Conséquences juridiques et pratiques en République Centrafricaine
La renonciation à la nationalité française a des conséquences directes sur la situation d’un individu en Centrafrique, principalement parce que la législation centrafricaine a récemment adopté un principe de nationalité ‘’une et exclusive’’ ce principe est inscrit dans la Constitution de 2023 et a de fortes implications :
Principe de l’exclusivité de la nationalité : la nouvelle constitution centrafricaine en son article 10, alinéa 1 stipule que la nationalité centrafricaine est «une et exclusive» cela signifie qu’un citoyen centrafricain ne peut pas détenir une autre nationalité en même temps, sauf dans des cas d’exception qui doivent être déterminés par la loi.
Cette loi n’a pas encore été précisée, rendant le principe général d’exclusivité applicable la renonciation à la nationalité française est donc une condition nécessaire pour qu’un citoyen centrafricain puisse se conformer pleinement à cette disposition constitutionnelle.
Perte de certains droits politiques
La Constitution centrafricaine, exige d’être «Centrafricain d’origine et n’ayant que la seule nationalité centrafricaine» pour se présenter à la présidence ou à d’autres fonctions publiques de haut niveau. Un citoyen ayant une double nationalité, même s’il a une forte attache au pays, ne pourrait pas se présenter aux élections. La renonciation permet à Dologuélé d’être éligible à ces postes et de participer pleinement à la vie politique du pays.
Statut juridique en RCA : Si sa double nationalité, est officiellement remise en question, il sera contraint d’obtenir un titre de séjour pour pouvoir résider, travailler et investir en RCA.
Droit de vote : il perd le droit de vote et d’éligibilité si sa nationalité n’est pas rétablie suivant de nouvelles démarches administratives et judiciaires conformément au Code de la nationalité centrafricaine de 1961.

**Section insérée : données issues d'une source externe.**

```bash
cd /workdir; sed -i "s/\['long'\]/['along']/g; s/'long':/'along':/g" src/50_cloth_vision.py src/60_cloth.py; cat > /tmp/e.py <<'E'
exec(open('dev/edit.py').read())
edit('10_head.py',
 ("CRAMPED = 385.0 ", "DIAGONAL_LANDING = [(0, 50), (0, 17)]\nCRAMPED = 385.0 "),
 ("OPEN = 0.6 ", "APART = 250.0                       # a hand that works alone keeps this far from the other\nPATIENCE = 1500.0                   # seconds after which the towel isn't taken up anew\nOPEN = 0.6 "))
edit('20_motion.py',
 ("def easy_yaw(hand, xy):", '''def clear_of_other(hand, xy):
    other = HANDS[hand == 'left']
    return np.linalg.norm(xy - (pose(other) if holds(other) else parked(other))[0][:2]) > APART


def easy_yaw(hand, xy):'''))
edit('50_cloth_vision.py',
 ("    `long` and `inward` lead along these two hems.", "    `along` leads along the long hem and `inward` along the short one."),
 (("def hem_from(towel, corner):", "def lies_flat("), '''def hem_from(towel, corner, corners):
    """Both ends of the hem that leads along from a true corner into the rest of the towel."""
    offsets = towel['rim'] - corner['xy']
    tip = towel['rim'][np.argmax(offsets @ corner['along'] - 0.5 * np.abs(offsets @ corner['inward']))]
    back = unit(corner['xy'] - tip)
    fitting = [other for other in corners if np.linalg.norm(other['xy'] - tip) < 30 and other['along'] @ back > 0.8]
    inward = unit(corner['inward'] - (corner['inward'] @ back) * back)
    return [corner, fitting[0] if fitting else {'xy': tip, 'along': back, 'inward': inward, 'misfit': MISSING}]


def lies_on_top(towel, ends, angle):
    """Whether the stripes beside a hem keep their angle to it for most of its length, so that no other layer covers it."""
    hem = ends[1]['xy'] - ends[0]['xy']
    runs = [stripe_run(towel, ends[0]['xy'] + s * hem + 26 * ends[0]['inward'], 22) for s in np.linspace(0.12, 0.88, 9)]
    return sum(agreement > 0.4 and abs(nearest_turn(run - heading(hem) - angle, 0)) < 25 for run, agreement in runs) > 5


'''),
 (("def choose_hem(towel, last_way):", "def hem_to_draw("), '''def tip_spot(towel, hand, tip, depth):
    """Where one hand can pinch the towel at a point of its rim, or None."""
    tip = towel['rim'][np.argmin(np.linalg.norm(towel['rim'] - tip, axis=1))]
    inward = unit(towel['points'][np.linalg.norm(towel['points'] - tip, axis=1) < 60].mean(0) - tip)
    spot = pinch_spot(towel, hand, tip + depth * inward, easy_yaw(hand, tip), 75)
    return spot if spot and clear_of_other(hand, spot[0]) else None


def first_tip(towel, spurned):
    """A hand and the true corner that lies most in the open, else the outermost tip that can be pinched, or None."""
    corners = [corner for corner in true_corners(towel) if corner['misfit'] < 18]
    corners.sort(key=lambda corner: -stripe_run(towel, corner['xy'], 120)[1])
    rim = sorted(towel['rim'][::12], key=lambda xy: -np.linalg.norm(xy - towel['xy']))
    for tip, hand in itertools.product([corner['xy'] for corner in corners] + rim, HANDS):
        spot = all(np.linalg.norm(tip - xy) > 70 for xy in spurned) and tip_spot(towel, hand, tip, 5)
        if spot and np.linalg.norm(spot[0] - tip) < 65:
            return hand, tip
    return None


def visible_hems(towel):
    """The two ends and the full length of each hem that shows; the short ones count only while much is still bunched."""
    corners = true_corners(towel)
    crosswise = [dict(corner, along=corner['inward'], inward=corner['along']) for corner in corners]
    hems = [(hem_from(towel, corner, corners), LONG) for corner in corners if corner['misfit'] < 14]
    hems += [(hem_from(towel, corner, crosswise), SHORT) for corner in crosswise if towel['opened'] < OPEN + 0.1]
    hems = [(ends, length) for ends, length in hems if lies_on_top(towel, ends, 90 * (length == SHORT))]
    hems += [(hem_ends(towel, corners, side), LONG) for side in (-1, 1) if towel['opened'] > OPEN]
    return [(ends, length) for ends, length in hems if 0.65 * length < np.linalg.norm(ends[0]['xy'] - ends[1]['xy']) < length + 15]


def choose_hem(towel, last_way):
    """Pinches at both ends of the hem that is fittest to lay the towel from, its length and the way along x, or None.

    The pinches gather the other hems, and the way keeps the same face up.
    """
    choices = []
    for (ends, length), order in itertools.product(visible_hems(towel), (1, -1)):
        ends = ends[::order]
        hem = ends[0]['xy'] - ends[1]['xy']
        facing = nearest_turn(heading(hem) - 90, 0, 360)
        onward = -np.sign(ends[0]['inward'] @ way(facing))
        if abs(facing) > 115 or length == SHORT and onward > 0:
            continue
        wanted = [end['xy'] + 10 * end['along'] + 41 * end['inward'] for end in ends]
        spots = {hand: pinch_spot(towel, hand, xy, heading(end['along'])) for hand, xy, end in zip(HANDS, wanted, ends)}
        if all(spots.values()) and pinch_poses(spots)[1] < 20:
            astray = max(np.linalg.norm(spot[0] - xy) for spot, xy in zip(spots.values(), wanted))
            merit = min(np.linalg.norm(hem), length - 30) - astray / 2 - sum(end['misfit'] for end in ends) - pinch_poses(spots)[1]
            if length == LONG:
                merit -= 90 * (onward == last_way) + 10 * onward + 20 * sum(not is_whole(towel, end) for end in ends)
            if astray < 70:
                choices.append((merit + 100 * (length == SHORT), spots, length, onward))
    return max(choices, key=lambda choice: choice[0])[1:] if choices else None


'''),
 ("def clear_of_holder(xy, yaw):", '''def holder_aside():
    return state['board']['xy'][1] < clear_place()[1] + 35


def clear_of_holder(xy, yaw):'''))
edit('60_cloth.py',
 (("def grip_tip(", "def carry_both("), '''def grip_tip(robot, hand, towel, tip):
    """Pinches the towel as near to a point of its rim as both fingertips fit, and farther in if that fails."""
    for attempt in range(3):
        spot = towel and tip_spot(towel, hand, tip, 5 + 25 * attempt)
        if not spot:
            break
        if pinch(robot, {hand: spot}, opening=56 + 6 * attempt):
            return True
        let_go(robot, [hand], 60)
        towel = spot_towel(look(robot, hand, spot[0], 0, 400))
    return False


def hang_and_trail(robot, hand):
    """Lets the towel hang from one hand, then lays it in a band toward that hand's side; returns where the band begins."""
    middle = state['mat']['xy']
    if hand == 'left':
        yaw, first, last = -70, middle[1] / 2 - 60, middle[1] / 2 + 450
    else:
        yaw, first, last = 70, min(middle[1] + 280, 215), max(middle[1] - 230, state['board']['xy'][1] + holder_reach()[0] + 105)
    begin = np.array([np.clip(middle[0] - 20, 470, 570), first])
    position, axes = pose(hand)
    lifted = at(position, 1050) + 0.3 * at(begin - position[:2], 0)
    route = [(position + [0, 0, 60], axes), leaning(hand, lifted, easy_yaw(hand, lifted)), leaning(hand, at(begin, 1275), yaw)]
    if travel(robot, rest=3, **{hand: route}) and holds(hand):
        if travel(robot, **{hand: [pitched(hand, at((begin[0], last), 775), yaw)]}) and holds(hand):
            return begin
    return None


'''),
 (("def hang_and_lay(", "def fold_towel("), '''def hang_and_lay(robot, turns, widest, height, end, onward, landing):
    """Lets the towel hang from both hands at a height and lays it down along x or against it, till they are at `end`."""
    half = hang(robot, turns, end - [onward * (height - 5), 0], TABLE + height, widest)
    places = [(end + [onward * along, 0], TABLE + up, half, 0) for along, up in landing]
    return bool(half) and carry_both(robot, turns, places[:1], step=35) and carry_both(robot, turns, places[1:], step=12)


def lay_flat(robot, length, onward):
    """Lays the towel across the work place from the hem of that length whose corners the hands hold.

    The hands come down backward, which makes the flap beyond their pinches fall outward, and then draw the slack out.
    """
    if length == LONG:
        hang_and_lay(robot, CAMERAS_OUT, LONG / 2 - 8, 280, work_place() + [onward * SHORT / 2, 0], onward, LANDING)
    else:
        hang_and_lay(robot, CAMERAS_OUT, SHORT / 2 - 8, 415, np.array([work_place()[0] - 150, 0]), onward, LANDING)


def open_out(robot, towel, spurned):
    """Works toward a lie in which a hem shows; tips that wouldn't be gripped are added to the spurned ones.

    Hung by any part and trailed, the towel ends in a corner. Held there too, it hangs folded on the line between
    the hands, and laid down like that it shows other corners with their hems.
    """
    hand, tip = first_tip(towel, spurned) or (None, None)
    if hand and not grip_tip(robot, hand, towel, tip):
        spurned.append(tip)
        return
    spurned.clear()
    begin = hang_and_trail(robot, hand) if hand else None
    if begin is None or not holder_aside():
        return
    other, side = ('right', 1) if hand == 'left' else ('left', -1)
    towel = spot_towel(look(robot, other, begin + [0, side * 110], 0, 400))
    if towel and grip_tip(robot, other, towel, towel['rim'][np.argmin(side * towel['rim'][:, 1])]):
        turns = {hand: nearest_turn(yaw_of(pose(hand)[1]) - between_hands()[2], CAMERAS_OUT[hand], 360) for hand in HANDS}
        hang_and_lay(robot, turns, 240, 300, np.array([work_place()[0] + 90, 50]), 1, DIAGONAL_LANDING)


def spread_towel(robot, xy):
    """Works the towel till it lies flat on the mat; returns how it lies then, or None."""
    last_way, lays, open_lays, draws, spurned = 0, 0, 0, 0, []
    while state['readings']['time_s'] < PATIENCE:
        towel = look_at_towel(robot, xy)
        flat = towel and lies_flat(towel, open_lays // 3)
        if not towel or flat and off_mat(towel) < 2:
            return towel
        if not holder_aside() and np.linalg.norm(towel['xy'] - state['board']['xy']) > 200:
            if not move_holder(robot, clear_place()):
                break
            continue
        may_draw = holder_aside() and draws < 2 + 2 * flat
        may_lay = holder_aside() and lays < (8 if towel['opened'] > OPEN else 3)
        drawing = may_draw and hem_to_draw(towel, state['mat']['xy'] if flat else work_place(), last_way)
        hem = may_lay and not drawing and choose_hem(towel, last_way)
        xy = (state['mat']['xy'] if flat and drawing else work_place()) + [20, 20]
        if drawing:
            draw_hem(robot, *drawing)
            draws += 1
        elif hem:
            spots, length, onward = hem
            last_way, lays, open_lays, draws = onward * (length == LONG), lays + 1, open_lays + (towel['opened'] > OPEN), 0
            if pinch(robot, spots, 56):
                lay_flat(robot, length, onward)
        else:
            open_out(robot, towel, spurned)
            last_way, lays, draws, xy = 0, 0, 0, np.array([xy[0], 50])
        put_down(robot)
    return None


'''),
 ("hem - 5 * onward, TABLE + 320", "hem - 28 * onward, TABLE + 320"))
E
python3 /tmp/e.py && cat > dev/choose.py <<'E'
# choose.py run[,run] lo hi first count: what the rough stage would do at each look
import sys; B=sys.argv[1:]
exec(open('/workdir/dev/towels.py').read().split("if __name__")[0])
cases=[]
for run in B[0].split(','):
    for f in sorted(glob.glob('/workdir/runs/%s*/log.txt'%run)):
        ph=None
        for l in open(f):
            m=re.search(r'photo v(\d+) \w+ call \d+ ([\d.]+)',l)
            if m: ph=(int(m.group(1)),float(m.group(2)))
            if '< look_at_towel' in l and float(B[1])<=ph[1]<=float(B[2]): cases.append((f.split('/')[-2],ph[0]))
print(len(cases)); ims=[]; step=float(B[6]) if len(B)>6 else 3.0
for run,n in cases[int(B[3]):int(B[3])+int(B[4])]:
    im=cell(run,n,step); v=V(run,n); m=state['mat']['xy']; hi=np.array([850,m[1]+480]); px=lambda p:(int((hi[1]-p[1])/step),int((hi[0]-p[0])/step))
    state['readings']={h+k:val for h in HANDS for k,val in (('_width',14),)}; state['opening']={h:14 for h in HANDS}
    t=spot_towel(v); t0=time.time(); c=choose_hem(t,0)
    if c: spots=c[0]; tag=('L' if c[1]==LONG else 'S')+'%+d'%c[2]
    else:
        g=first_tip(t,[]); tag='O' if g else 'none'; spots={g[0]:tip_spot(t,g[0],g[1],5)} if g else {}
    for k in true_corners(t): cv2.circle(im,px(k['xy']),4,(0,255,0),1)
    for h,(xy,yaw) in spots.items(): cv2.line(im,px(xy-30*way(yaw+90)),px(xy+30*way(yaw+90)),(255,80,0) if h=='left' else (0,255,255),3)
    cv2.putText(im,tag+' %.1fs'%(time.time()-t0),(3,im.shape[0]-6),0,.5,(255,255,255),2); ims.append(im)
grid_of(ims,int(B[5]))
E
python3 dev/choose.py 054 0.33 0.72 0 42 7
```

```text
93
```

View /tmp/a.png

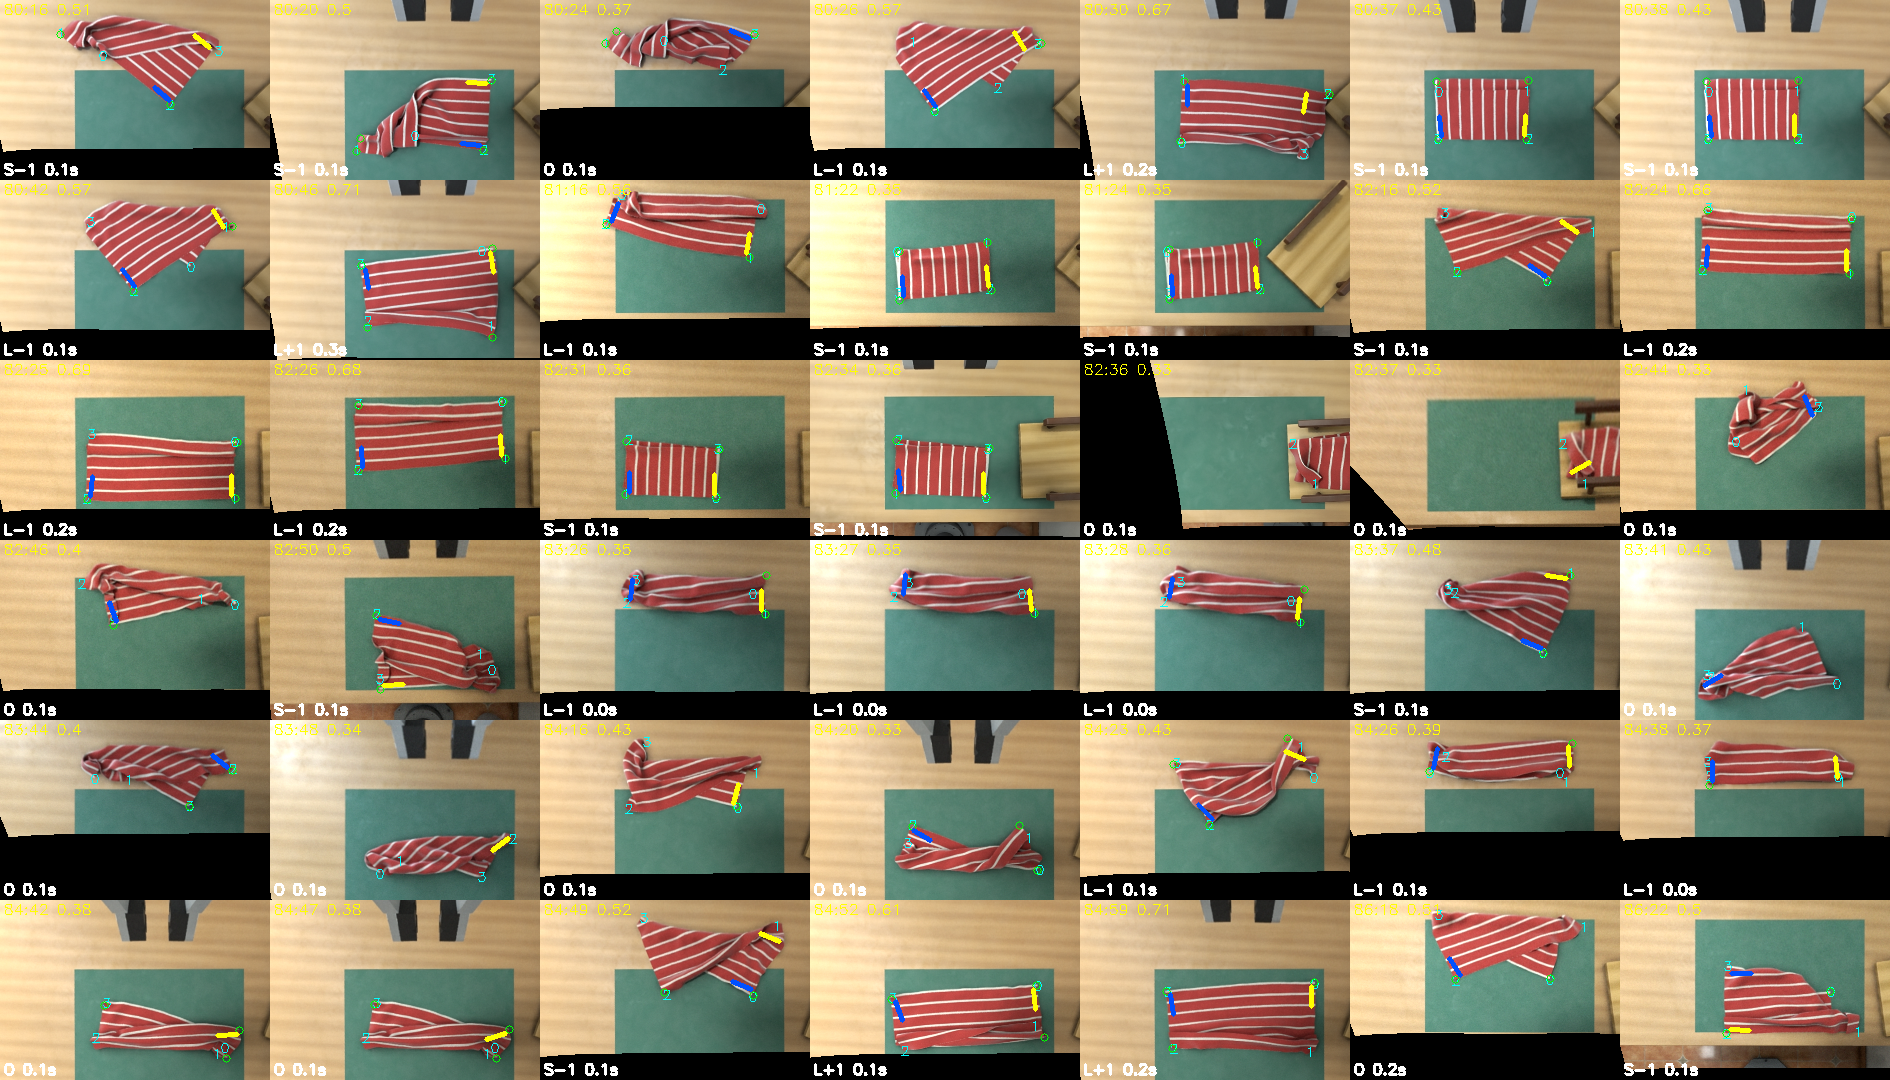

Les implications sur la double nationalité et les législations
La question de la double nationalité est au cœur de ce dossier. La législation française permet en principe la double nationalité, tandis que la nouvelle Constitution centrafricaine, adoptée en 2023, exige que le candidat à l’élection présidentielle soit exclusivement de nationalité centrafricaine.
La décision d’Anicet Georges Dologuélé, s’inscrit directement dans ce cadre. En renonçant à sa nationalité française, il cherche à satisfaire l’exigence constitutionnelle de la République Centrafricaine pour pouvoir se présenter à la prochaine élection présidentielle. Cette démarche souligne la complexité des parcours bi-nationaux face à des cadres législatifs nationaux qui divergent.
La renonciation à la nationalité française, une fois actée par décret, est irréversible dans l’immédiat. Le Code de la nationalité centrafricaine, quant à lui, prévoit des conditions d’acquisition et de perte de la nationalité, et il est important de s’assurer que sa renonciation n’affecte pas son statut de citoyen centrafricain.
Cette situation illustre parfaitement la nécessité de concilier les droits et devoirs liés à chaque nationalité, en particulier lorsqu’une ambition politique de haut niveau entre en jeu et que les législations des deux pays sont potentiellement contradictoires sur ce point précis.
La renonciation à la nationalité française est un acte juridique complexe qui, pour être valide, doit respecter des conditions strictes et entraine des conséquences importantes pour l’intéressé. Le cas de Dologuelé illustre les enjeux juridiques et les conséquences potentielles d’une telle démarche.
La sortie médiatique du Coordonnateur de la «Synergie Centrafricaine», Dr Euloge Doctrouvé Koï, et la «Galaxie Panafricaine» de Blaise Didacien Kossimatchi, sur cette question, ouvre un nouveau débat sur le plan juridique et politique en RCA.
C’est dire que l’annonce de renonciation à la nationalité française par Anicet Georges Dologuélé, ne représente est un coup d’épée dans l’eau. Cela ne représente n’est pas une solution facile pour qu’il puisse à sa candidature à la prochaine élection présidentielle de décembre 2025.
Il doit se soumettre à d’autres procédures juridiques au niveau de la RCA.